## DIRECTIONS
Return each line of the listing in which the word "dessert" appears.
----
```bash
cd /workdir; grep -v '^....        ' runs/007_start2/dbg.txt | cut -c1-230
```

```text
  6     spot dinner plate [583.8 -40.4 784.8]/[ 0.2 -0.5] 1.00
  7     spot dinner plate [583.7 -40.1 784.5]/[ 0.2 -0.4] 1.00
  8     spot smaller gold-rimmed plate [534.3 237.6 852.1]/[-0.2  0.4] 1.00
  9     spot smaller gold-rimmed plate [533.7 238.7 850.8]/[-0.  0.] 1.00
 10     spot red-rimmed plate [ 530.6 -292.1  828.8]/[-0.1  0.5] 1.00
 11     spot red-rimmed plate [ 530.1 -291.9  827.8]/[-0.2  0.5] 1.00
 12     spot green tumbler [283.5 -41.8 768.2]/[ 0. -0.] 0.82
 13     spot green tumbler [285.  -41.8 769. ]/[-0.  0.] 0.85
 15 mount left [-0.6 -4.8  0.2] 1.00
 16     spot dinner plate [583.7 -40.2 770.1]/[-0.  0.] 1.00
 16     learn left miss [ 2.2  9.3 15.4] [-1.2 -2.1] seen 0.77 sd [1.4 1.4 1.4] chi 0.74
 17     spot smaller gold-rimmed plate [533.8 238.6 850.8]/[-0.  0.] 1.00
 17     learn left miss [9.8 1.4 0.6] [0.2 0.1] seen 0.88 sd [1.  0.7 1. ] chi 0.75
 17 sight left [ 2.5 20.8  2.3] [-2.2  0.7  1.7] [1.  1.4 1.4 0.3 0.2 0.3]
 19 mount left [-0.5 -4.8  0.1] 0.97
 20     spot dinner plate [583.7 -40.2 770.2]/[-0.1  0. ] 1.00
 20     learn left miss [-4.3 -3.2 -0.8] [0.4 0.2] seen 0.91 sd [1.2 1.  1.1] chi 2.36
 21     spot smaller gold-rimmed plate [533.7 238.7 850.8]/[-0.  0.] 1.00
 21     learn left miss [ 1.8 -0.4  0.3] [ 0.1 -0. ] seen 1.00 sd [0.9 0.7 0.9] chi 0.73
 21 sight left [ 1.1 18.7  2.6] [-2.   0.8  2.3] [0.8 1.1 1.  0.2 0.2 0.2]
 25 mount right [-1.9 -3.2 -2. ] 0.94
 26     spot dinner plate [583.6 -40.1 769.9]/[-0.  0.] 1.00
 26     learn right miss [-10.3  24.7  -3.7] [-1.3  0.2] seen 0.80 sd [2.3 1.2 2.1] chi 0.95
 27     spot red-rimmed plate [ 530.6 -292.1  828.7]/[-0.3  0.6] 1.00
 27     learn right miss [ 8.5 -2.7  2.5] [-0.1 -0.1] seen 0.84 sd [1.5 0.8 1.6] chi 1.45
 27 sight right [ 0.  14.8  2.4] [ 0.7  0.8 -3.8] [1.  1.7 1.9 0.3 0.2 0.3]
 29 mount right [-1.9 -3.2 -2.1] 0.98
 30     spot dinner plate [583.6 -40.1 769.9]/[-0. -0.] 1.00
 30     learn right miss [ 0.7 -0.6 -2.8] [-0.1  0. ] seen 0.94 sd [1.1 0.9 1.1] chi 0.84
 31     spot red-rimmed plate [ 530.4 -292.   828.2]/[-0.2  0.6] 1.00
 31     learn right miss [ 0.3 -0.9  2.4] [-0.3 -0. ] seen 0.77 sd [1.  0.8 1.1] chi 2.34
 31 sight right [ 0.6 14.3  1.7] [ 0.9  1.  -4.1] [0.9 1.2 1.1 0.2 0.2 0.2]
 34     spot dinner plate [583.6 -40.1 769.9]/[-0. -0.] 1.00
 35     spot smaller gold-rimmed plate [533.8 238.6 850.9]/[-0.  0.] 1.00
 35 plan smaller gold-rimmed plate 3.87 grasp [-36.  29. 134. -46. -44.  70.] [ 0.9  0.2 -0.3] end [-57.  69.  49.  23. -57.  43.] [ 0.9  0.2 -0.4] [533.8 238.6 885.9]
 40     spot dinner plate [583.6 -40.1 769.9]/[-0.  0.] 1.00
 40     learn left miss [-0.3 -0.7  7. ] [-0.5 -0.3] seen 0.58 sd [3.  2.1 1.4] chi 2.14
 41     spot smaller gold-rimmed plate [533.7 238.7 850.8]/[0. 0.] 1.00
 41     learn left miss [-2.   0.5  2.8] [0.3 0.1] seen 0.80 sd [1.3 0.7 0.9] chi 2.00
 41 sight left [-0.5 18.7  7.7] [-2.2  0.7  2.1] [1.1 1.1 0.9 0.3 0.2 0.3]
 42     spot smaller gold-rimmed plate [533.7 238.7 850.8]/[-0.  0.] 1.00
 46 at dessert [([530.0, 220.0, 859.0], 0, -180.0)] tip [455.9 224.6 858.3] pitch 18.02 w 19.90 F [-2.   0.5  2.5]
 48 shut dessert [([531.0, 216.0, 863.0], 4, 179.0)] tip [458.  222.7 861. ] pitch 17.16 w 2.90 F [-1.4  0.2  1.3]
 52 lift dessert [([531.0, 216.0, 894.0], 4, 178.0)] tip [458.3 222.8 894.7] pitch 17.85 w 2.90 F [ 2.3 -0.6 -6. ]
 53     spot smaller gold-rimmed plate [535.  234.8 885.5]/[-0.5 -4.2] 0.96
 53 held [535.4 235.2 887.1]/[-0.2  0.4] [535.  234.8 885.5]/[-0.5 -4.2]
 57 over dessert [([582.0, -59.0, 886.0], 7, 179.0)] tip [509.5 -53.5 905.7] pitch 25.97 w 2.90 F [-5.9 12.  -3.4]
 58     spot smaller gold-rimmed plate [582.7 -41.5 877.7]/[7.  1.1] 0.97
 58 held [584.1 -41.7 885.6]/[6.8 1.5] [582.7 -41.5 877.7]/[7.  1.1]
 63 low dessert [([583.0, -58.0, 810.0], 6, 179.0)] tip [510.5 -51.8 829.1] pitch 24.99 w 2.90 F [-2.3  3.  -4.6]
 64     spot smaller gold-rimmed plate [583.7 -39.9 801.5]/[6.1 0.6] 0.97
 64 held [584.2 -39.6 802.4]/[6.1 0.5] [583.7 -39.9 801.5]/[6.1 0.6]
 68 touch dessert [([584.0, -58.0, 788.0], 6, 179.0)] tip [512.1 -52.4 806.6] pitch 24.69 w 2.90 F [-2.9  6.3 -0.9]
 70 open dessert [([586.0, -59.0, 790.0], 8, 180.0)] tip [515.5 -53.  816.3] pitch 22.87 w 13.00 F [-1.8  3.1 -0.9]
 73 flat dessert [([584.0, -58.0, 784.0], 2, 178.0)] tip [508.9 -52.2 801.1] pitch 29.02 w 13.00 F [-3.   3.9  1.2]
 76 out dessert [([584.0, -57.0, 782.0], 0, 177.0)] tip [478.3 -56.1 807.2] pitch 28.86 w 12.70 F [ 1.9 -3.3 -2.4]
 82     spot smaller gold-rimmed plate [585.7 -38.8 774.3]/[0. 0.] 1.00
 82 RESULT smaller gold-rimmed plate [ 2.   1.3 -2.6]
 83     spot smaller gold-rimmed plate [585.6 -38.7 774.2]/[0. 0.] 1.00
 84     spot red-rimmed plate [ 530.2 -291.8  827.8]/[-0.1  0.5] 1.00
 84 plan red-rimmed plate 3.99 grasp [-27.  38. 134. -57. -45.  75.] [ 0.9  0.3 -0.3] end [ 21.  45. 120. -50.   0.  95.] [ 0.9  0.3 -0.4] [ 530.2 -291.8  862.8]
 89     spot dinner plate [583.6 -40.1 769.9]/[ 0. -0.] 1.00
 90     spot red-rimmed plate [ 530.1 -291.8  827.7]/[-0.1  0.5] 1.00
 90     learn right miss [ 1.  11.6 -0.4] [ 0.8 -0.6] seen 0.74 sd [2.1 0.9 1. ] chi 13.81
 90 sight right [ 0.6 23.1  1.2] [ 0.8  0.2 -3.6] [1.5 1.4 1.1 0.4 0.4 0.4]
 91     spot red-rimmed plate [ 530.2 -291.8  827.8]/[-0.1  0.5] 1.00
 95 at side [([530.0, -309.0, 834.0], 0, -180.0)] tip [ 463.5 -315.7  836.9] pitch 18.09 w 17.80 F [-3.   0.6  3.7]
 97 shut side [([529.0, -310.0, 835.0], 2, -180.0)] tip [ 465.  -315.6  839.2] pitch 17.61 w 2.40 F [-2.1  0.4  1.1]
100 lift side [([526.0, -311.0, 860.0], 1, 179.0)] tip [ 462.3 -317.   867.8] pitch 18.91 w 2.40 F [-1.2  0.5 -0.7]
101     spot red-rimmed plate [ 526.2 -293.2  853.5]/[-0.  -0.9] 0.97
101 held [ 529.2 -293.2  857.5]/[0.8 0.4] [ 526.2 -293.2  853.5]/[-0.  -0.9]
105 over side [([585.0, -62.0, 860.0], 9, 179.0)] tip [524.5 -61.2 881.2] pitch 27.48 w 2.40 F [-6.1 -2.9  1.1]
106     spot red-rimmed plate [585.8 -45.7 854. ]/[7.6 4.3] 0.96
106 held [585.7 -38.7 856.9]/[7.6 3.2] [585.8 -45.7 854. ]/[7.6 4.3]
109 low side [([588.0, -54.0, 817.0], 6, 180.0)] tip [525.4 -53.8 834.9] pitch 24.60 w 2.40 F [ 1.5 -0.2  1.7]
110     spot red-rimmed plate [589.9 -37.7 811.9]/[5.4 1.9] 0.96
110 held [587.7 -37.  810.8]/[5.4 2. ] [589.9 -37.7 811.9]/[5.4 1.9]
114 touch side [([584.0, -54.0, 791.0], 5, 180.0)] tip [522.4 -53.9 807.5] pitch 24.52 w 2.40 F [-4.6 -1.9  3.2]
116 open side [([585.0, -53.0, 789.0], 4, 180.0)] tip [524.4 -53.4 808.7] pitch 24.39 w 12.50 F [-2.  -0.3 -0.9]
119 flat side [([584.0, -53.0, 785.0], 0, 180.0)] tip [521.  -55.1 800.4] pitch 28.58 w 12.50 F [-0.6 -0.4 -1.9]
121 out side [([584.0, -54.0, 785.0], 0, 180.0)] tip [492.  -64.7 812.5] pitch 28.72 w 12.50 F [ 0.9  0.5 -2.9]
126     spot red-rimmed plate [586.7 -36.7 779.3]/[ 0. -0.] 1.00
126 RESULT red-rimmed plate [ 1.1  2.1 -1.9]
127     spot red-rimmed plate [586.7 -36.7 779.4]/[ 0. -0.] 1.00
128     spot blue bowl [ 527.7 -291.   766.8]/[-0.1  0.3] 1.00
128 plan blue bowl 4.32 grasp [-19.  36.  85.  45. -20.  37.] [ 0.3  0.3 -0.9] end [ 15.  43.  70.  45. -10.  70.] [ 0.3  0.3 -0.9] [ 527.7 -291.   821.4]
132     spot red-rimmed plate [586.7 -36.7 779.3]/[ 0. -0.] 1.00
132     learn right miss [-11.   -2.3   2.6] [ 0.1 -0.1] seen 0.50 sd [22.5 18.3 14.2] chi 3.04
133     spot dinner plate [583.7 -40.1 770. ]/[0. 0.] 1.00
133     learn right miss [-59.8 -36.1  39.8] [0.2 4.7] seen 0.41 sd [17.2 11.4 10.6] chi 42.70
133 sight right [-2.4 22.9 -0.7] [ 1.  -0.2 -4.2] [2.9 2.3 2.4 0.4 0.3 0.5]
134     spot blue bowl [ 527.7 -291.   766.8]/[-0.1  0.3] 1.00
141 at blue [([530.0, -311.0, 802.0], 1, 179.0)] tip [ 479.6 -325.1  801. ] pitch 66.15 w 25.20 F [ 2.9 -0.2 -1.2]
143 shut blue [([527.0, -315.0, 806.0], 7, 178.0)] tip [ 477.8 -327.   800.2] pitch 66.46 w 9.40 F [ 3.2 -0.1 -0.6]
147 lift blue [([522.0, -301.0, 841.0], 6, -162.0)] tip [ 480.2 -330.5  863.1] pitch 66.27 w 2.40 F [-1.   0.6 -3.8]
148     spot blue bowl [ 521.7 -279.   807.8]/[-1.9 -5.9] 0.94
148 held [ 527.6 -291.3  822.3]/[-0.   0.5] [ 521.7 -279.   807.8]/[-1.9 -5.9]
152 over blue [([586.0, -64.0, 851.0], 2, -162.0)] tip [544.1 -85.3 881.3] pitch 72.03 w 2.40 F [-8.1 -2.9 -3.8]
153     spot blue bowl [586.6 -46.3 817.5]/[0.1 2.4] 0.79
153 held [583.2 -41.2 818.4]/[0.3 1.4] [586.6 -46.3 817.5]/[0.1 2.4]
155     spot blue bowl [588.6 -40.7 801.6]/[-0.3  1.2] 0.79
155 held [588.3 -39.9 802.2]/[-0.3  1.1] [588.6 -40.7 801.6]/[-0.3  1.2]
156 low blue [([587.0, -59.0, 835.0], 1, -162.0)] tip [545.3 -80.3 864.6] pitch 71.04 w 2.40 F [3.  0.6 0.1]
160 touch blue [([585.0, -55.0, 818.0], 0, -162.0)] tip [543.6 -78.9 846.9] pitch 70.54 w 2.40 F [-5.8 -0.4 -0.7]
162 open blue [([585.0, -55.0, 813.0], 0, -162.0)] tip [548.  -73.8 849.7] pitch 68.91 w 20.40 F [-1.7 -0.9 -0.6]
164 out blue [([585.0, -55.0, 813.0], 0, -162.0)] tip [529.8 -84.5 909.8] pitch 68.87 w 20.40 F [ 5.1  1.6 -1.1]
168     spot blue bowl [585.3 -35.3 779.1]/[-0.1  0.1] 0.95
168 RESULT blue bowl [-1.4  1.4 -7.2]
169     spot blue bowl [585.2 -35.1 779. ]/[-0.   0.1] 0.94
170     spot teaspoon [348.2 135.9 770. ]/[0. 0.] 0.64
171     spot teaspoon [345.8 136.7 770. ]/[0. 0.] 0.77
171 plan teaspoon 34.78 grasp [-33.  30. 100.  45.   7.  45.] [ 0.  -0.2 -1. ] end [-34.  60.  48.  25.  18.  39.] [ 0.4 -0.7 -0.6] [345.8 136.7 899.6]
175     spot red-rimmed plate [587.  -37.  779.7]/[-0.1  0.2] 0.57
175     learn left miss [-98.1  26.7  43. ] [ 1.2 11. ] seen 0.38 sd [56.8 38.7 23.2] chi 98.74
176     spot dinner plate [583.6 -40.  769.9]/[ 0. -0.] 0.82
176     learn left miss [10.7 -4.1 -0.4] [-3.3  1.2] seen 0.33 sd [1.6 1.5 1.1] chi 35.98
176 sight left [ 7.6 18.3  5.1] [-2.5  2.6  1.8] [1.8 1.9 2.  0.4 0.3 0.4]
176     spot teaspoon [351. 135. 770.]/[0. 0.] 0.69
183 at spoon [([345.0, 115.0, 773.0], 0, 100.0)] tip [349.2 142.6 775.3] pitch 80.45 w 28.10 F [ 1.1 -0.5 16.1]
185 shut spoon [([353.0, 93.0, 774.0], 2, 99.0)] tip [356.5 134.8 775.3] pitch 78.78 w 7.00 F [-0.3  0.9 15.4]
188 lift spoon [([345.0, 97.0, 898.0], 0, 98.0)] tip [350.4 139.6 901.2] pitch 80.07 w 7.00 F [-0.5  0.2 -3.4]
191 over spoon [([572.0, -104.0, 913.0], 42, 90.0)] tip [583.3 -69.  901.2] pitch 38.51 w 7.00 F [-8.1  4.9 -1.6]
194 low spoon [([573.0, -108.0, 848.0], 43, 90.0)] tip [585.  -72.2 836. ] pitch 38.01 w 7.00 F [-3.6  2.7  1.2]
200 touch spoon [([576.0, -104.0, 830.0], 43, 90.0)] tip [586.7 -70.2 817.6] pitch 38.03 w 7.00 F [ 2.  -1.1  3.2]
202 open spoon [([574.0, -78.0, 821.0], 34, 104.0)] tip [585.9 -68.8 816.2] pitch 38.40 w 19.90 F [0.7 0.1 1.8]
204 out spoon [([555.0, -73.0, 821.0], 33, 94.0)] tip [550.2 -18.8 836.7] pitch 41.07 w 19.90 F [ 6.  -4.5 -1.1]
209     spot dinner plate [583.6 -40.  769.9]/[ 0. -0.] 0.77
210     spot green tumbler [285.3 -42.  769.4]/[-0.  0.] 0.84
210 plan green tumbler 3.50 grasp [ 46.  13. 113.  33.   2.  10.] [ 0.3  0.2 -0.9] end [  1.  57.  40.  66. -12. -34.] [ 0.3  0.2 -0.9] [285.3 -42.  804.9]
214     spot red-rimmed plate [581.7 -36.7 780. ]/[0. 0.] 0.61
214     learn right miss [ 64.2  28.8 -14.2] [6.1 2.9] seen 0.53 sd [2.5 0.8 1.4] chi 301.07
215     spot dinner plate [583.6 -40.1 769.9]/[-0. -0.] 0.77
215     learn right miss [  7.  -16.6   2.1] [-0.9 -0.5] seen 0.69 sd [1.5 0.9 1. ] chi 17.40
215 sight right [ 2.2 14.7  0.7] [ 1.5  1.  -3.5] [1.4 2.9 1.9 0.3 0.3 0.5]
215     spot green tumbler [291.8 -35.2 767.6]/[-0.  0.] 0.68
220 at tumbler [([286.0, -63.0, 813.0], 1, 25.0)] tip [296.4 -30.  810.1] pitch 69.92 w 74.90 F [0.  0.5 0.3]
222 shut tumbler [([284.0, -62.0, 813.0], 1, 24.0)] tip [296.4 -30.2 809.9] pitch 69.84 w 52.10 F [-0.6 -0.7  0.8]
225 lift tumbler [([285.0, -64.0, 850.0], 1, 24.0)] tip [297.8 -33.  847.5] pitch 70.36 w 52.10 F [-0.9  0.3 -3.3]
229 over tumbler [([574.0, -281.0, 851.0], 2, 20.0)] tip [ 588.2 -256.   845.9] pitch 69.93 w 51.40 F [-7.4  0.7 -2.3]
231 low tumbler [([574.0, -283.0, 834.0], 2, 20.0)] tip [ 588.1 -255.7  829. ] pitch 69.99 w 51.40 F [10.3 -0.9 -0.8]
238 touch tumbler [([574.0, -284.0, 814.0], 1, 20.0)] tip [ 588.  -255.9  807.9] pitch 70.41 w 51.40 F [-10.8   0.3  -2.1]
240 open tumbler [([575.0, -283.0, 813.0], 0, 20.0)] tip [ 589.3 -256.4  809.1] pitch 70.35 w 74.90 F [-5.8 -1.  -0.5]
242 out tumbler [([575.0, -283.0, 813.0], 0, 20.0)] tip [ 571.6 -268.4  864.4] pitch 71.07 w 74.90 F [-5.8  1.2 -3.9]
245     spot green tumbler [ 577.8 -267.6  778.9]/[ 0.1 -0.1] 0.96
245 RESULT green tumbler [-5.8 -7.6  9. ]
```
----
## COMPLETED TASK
 46 at dessert [([530.0, 220.0, 859.0], 0, -180.0)] tip [455.9 224.6 858.3] pitch 18.02 w 19.90 F [-2.   0.5  2.5]
 48 shut dessert [([531.0, 216.0, 863.0], 4, 179.0)] tip [458.  222.7 861. ] pitch 17.16 w 2.90 F [-1.4  0.2  1.3]
 52 lift dessert [([531.0, 216.0, 894.0], 4, 178.0)] tip [458.3 222.8 894.7] pitch 17.85 w 2.90 F [ 2.3 -0.6 -6. ]
 57 over dessert [([582.0, -59.0, 886.0], 7, 179.0)] tip [509.5 -53.5 905.7] pitch 25.97 w 2.90 F [-5.9 12.  -3.4]
 63 low dessert [([583.0, -58.0, 810.0], 6, 179.0)] tip [510.5 -51.8 829.1] pitch 24.99 w 2.90 F [-2.3  3.  -4.6]
 68 touch dessert [([584.0, -58.0, 788.0], 6, 179.0)] tip [512.1 -52.4 806.6] pitch 24.69 w 2.90 F [-2.9  6.3 -0.9]
 70 open dessert [([586.0, -59.0, 790.0], 8, 180.0)] tip [515.5 -53.  816.3] pitch 22.87 w 13.00 F [-1.8  3.1 -0.9]
 73 flat dessert [([584.0, -58.0, 784.0], 2, 178.0)] tip [508.9 -52.2 801.1] pitch 29.02 w 13.00 F [-3.   3.9  1.2]
 76 out dessert [([584.0, -57.0, 782.0], 0, 177.0)] tip [478.3 -56.1 807.2] pitch 28.86 w 12.70 F [ 1.9 -3.3 -2.4]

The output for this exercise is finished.